I am sitting here with a bright green cast. My newest addition to my arm. 12 days ago I snapped the bone right below my wrist. Ice skating. One of those moments that I want to rewind and take back.
I can't take it back and as I sit here thinking about the last two weeks, I am overwelmed. After I had Grace, I thought I was spread thin. I didn't feel like I could handle one more thing. I didn't think I could survive the long days and nights of caring for four children.
Then, I broke my arm and all I long for is those days and nights. Perspective. My life has been put into perspective. What I thought was hard a few weeks ago has become 10 times harder. My patience is being tested every moment. You see, even typing this post one handed is testing me. Normally, I type very fast. Not with one hand. As I slowly type out each word it is a reflection of my life. Slow.
I am not able to drive and have been at home for two weeks. I have had to depend on others to do my shopping and errands. No activities with the kids, no bible study, no getting out. Anyone who knows me, knows being homebound will surely drive me insane. I have to get out. Talk to people,do things.

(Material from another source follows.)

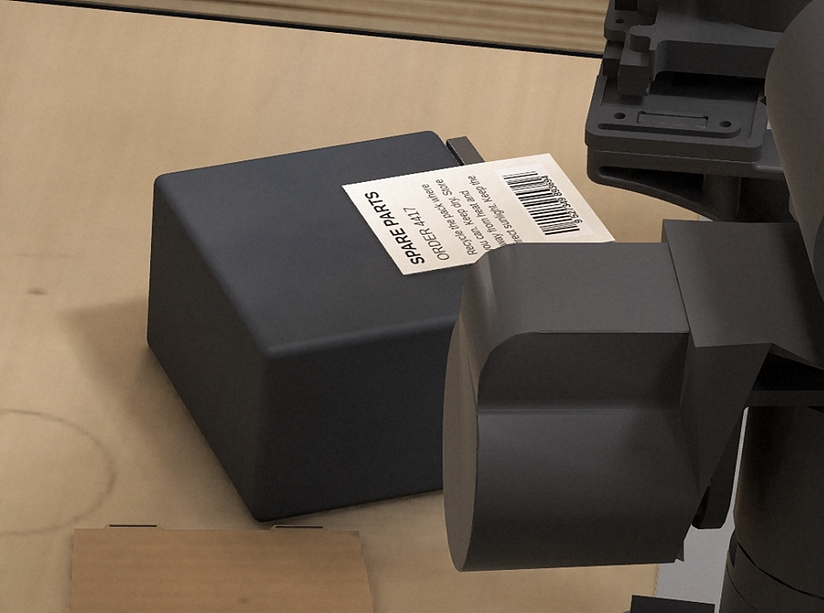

Patience. Being tested to the limits.
Monday I will have surgery. I have to give the care of my baby to someone else for 24 hours. This is already causing me great anxiety. I have serious control issues over the care of my babies. When they get fed. How and when they sleep. Changing their diaper for pete's sake.
Now, I have to give up the control and just trust that she will be taken care of. It's very hard for me.
I know this broken arm is teaching me some powerful lessons but let's be honest. I DON'T WANT TO LEARN THEM. THIS IS MISERABLE FOR ME.
When you don't have a choice, you make the most of it. I am trying my best to do that. Waiting each day for my arm to heal so I can again hold my baby, drive my kids to swim lessons, and type a blog post in under 10 minutes.
Being forced to do everything differently and not do some things at all. After it is all said and done, I'm sure I will look back and laugh. Today I will endure this broken arm to the best of my ability. Trusting and depending on my family and being thankful for each one. Praying for the perseverance that I need in each moment. I surely need it!
Oh Krissy B....i am praying for you and know you will do a fine job getting through all of this...i completely understand the control issues about taking care of your babies, I'm the same way. I love reading your blog and hearing about your beautiful family...you are so strong and God will help you through the tough times....Melisa
ReplyDeleteKrissy B - we are so sorry for you but God does not give you anything you both can't handle. Relax and enjoy the little moments and it will be better shortly. Too bad I can't be there for you but I will be in prayers for sure. Ricky says to be safe and hugs are for all!!